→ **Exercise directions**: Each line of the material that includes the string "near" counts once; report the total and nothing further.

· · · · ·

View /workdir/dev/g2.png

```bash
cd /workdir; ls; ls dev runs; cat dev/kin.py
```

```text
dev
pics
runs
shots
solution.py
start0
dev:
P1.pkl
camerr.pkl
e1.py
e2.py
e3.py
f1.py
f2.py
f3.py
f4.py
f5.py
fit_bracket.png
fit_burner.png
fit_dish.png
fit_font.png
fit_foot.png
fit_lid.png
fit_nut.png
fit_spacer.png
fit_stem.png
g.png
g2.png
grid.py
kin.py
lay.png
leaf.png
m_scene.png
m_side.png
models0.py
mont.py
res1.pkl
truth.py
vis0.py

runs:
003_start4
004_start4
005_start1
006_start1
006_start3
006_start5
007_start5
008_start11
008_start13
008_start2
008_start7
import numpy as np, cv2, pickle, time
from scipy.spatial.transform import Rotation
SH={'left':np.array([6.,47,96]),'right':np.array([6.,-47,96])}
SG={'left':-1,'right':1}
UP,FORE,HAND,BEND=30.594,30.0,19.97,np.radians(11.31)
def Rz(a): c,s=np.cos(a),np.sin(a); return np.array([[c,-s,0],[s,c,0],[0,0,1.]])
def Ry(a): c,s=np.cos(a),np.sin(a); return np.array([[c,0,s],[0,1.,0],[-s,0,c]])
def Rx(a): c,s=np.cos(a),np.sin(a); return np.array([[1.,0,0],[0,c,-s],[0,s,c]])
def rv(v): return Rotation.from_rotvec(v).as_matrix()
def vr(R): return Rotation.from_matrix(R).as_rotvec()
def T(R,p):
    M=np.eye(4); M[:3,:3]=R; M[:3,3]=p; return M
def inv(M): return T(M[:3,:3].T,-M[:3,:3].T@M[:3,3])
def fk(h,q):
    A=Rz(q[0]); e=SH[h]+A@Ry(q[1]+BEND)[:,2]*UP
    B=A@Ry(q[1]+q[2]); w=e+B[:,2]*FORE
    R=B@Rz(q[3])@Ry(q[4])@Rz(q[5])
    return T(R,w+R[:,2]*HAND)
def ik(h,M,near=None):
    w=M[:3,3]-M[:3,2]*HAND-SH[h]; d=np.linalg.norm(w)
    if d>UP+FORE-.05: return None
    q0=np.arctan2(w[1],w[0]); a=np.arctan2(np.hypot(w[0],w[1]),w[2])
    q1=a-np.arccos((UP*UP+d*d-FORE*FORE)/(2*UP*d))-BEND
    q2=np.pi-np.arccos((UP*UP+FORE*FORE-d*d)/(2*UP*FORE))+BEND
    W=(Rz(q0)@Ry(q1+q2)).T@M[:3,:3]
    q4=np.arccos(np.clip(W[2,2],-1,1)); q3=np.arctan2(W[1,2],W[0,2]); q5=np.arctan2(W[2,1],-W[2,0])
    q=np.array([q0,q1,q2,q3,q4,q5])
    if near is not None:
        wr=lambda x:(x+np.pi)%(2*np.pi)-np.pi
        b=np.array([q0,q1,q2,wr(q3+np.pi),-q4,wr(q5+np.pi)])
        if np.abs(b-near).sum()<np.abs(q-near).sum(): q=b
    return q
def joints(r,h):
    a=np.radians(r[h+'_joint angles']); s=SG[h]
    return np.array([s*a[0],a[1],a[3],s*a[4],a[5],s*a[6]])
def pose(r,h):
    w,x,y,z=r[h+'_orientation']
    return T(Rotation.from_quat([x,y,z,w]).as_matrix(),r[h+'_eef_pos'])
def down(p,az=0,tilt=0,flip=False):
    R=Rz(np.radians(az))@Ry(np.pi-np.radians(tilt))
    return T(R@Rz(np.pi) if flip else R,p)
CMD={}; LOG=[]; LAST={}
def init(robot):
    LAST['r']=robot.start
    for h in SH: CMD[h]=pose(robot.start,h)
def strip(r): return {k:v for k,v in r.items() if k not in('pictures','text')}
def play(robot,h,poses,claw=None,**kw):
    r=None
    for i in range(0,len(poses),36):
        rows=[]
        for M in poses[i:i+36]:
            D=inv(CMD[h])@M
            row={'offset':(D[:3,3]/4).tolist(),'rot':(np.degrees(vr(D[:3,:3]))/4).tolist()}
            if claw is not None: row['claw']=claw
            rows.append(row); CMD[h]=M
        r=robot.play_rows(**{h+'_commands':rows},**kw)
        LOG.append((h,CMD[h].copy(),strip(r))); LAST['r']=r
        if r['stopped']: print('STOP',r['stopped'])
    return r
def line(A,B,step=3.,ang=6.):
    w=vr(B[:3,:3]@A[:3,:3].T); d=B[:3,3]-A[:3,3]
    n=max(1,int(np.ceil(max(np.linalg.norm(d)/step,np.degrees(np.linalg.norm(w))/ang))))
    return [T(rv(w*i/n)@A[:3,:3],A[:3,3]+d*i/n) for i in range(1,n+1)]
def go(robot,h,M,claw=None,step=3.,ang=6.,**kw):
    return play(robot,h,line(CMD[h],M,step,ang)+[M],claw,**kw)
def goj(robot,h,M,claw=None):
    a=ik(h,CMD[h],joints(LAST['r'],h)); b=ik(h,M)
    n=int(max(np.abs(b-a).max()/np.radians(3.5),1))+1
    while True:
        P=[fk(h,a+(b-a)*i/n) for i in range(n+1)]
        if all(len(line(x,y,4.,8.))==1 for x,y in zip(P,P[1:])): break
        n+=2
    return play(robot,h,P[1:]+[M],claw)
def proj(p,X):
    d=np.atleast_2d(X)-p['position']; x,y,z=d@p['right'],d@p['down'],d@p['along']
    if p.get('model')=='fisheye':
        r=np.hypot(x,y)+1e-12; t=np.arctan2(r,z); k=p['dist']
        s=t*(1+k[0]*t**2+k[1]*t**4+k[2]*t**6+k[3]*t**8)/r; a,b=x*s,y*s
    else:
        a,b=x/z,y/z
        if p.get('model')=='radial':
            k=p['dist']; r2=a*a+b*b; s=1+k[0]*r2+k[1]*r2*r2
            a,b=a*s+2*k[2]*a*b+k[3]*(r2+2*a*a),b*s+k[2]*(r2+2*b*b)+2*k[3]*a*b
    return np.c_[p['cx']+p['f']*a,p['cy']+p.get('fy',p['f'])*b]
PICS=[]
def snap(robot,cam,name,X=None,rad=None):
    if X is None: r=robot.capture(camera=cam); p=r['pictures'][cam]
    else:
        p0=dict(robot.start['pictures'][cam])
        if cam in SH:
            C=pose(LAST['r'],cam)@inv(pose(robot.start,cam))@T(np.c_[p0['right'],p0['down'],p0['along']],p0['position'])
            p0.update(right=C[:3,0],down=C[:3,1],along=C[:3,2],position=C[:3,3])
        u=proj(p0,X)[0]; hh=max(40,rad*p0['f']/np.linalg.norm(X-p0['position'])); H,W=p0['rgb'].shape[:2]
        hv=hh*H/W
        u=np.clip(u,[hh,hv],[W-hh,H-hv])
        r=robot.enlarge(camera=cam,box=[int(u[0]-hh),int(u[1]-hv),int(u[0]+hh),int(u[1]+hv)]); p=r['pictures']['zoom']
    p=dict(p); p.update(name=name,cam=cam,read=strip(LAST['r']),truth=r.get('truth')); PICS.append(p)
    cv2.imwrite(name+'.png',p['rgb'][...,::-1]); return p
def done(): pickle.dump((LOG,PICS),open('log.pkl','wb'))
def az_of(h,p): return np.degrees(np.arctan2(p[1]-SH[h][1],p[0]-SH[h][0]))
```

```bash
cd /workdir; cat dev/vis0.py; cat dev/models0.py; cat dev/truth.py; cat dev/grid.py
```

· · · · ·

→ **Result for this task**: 3